Eva saß in Christians Kinderzimmer, vor Christians Computer und heulte Rotz und Wasser. Sie begann, sich selbst die bittersten Vorwürfe zu machen. Die Nachricht datierte vom Anfang der Woche, sie hätte sie längst lesen können. Stattdessen hatte sie Tage im Rausch verbracht, euphorisch ihre Selbstbefreiung zelebriert, während Christian auf eine Reaktion wartete und glauben musste, dass er seiner Mutter völlig gleichgültig geworden sei. Wie konnte sie das wiedergutmachen?
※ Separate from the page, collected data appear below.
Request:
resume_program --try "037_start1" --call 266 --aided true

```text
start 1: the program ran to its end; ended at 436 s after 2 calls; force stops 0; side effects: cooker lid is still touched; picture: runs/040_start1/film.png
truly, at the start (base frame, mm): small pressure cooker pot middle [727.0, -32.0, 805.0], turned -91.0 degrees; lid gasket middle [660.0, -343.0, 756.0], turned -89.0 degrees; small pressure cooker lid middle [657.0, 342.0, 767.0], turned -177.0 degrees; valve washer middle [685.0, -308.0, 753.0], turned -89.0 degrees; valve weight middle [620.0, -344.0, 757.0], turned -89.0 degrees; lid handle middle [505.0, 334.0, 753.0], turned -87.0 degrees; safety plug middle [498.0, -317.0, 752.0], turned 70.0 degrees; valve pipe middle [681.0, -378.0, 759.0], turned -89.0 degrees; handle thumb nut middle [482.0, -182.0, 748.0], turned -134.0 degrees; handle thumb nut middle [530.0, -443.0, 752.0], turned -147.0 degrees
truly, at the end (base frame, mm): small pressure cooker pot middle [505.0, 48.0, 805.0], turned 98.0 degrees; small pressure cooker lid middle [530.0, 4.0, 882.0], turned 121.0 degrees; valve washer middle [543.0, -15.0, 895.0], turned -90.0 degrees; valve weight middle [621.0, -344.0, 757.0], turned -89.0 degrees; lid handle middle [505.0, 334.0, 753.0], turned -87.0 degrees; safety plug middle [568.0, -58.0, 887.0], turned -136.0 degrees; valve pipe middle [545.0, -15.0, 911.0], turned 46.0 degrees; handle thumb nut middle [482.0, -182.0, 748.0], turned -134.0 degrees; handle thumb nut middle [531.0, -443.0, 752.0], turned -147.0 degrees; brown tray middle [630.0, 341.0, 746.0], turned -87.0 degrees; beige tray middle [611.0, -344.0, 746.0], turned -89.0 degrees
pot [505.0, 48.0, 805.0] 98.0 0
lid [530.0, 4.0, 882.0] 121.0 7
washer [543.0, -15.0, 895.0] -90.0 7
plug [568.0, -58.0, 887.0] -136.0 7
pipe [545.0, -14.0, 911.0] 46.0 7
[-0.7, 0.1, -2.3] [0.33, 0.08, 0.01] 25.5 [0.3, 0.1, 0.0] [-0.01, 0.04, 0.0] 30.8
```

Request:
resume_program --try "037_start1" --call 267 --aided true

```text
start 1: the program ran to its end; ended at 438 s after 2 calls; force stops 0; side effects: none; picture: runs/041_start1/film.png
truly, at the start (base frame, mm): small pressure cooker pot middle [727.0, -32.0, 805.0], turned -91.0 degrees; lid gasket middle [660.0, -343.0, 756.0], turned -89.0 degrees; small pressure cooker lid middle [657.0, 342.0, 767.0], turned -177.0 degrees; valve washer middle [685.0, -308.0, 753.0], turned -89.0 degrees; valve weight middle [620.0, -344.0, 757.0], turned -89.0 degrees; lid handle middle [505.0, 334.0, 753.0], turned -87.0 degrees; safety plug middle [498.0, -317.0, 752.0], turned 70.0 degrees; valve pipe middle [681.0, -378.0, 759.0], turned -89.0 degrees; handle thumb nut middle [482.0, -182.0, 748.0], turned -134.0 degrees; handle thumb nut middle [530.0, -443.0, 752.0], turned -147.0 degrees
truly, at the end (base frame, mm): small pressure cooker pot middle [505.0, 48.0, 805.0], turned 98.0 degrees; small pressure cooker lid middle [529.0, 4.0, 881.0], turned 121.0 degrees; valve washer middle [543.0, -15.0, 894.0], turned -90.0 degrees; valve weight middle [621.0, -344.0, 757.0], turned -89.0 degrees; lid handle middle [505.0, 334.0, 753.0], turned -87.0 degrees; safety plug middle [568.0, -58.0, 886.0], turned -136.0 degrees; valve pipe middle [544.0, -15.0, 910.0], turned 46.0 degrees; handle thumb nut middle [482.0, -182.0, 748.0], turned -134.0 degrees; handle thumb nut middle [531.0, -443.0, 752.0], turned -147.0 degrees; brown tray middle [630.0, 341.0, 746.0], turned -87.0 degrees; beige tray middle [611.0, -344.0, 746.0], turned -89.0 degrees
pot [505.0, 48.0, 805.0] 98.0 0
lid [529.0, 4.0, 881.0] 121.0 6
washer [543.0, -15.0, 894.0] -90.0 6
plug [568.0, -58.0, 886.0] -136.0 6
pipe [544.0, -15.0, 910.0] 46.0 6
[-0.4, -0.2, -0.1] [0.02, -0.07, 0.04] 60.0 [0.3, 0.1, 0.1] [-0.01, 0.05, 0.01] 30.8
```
Sie widerstand dem Drang, sofort einen Flug zu buchen, ging stattdessen ihr verheultes Gesicht waschen und setzte danach Wasser für einen Seelentröster auf. Als es endlich kochte, hatte Eva sich soweit beruhigt um einzusehen, dass sie ihrem Sohn besser in nüchternem Zustand antwortete. Sie brühte sich einen Yogitee auf und kehrte an den Bildschirm zurück. Dort saß sie wie erstarrt, unfähig die passenden Worte zu finden. Bald begannen ihre Gedanken sich in Erinnerungen zu verlieren. Sie dachte an den kleinen Jungen, der so gerne an dem Bach gespielt hatte, der sich unweit ihres Hauses über einen Spielplatz schlängelte. An sein freches Lachen. An seine Steinsammlung: Lauter einfache Kiesel, aber er wusste genau, welchen er wo gefunden hatte. Plötzlich stand Eva auf, eilte zu ihrer Handtasche und zog den Glücksstein heraus. Sie legte ihn neben die Tastatur und begann zu schreiben.
Es wurde eine lange Mail und eine sentimentale. Christian musste schon daran erkennen, wie erschüttert seine Mutter war. Sie erzählte ihm weit mehr von ihrem eigenen Leben, als sie es jemals getan hatte. Er sollte verstehen, warum sie so wenig Anteil an dem seinen genommen hatte. Und er sollte wissen, wie sehr sie dies bedauerte.
Während ihr Brief durch Kabel und Äther seinen Weg auf einen Bildschirm in Australien suchte, erschien ihr Postfach und erinnerte sie an die zweite Mail, die ihren Löscheifer überdauert hatte. „Mein allererster Liebesbrief“ stand im Betreff.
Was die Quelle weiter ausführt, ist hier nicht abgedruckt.